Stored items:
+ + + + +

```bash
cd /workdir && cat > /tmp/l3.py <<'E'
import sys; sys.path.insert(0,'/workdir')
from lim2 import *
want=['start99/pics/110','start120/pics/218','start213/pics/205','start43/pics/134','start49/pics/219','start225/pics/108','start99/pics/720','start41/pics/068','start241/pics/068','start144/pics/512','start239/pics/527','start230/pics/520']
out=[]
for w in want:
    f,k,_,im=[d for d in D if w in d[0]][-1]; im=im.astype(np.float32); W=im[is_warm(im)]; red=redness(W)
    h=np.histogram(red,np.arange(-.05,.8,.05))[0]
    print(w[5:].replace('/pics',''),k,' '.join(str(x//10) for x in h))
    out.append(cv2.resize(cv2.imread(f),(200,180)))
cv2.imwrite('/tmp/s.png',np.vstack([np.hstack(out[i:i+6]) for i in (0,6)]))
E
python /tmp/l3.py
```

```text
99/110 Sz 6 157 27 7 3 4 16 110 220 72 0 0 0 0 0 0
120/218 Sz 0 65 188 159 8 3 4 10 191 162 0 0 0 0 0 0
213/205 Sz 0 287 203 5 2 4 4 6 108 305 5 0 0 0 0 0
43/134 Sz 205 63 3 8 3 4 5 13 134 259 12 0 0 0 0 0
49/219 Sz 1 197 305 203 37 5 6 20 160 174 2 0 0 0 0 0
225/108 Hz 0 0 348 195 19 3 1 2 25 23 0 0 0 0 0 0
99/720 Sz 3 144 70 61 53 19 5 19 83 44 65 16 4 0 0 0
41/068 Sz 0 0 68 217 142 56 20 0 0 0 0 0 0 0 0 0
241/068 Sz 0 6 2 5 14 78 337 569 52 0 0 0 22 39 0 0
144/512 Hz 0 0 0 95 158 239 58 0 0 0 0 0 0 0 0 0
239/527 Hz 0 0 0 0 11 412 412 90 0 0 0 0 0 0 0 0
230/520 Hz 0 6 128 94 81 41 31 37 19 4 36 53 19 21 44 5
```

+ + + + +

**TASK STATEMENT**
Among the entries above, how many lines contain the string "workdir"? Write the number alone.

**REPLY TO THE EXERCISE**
2